OPINIÓN

Todos amamos Corea del Sur

Seúl nos ha enseñado que, en el siglo XXI, el poder no se mide solo en armas, sino en canciones pegadizas y guiones adictivos que generan miles de millones

Quizás recuerden aquel 2012, cuando el mundo entero se puso a galopar con el Gangnam Style de PSY. Muchos lo vieron como un chiste viral, pero se equivocaban: era el caballo de Troya de una invasión meticulosamente planeada. Lo que llamamos Hallyu u ola coreana ... no es fruto de la casualidad, sino de una estrategia de Estado que ríase usted de la ingeniería alemana.

Nacida tímidamente en los 90 mirando a China, esta ola se transformó en un tsunami cuando el gobierno surcoreano decidió que la cultura sería su nuevo petróleo. No escatimaron en agentes: el Ministerio de Cultura, Deportes y Turismo, junto a organismos específicos como KOCCA (agencia de contenidos) y KOFICE (intercambio cultural), orquestan este desembarco global. Existen incluso estudios gubernamentales y leyes, como la Ley de Promoción de la Industria Hallyu, que tratan al K-pop y los K-dramas con la misma seriedad que a los semiconductores.

La evolución ha sido de manual. De exportar novelas a Asia, pasaron a dominar las listas de Billboard y Netflix en Occidente. ¿Les dice algo «Las guerreras K-pop? Hoy, el fenómeno es masivo en América Latina, con México, Chile y Argentina a la cabeza del fervor, donde los clubes de fans funcionan casi como embajadas no oficiales.
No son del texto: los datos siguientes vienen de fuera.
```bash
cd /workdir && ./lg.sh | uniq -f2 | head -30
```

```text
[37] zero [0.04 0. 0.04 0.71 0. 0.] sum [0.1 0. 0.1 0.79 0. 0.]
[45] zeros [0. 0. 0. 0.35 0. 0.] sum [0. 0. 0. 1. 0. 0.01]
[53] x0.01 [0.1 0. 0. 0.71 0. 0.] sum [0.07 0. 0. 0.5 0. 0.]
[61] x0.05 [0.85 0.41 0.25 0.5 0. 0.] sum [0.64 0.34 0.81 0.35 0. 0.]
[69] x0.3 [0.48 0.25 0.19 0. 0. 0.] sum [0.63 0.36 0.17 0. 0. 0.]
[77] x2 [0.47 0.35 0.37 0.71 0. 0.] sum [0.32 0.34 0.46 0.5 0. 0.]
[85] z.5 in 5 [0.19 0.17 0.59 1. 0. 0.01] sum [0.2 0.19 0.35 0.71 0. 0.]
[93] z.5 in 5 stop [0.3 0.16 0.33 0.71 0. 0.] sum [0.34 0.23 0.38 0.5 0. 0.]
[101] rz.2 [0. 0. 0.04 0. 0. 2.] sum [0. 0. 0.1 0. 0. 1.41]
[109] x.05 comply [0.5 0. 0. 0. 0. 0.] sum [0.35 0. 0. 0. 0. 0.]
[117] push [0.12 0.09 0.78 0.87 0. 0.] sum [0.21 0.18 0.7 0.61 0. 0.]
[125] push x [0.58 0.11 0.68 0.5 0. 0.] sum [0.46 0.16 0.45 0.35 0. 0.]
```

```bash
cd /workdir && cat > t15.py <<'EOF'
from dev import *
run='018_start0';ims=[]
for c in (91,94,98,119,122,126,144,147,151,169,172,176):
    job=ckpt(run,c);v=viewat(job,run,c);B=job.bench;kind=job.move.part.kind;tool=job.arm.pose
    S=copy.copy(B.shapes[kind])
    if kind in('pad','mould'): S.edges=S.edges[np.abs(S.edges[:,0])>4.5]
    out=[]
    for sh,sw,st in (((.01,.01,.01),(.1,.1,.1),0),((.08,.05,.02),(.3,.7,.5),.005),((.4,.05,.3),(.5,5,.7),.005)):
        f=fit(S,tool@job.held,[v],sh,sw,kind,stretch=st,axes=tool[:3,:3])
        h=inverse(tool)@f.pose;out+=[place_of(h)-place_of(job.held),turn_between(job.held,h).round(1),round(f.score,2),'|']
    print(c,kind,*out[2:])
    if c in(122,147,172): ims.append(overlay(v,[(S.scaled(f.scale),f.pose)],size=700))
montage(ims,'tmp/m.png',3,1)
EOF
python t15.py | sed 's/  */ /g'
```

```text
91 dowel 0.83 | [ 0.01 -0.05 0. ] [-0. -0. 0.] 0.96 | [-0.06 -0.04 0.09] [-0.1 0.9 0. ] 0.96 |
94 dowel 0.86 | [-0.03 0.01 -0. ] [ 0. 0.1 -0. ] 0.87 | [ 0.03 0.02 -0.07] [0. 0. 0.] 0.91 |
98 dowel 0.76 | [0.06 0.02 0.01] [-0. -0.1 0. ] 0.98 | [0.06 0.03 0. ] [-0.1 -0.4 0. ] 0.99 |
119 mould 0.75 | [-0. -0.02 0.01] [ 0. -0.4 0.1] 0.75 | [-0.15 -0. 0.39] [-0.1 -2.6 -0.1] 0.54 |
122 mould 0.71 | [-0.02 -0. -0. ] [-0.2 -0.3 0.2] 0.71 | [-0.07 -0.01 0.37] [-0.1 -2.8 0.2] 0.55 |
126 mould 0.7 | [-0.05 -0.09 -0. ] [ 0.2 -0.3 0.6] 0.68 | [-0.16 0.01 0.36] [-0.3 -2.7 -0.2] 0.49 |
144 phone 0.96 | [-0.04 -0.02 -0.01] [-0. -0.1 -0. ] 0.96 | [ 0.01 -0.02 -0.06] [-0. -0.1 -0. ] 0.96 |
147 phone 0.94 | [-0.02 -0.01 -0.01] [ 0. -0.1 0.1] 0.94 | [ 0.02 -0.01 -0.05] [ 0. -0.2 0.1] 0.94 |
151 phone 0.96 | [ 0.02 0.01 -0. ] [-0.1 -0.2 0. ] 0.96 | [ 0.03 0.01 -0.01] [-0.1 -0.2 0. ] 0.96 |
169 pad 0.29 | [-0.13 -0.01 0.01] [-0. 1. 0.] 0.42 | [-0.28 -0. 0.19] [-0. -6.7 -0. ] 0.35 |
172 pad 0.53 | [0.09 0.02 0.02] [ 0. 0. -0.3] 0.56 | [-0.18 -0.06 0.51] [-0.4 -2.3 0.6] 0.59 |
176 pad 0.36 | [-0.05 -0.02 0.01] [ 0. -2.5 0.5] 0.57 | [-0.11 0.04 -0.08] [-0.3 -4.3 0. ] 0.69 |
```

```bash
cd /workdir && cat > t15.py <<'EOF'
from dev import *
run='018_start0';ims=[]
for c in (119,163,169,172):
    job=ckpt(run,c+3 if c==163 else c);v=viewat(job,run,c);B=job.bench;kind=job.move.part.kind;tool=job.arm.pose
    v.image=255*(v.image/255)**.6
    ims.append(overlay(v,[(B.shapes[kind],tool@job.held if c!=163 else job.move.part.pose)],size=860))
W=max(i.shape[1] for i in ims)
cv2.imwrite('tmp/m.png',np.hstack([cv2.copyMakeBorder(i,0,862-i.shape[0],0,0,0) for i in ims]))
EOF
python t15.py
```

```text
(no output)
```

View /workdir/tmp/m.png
Y el resultado económico es simplemente apabullante. Estudios recientes de 2024 estiman que las exportaciones relacionadas con contenidos Hallyu superan los 14.000 millones de dólares anuales. Solo el grupo BTS, incluso durante los 2 años de servicio militar de sus miembros, se calcula que aporta unos 5.000 millones de dólares al año a la economía surcoreana, equiparable a lo que facturan decenas de empresas medianas juntas. Además, uno de cada tres turistas jóvenes que aterriza en Corea lo hace movido exclusivamente por esta fiebre pop.

En resumen, se pude afirmar que Seúl nos ha enseñado que, en el siglo XXI, el poder no se mide solo en armas, sino en canciones pegadizas y guiones adictivos que generan miles de millones. Una lección magistral de cómo seducir al mundo entero.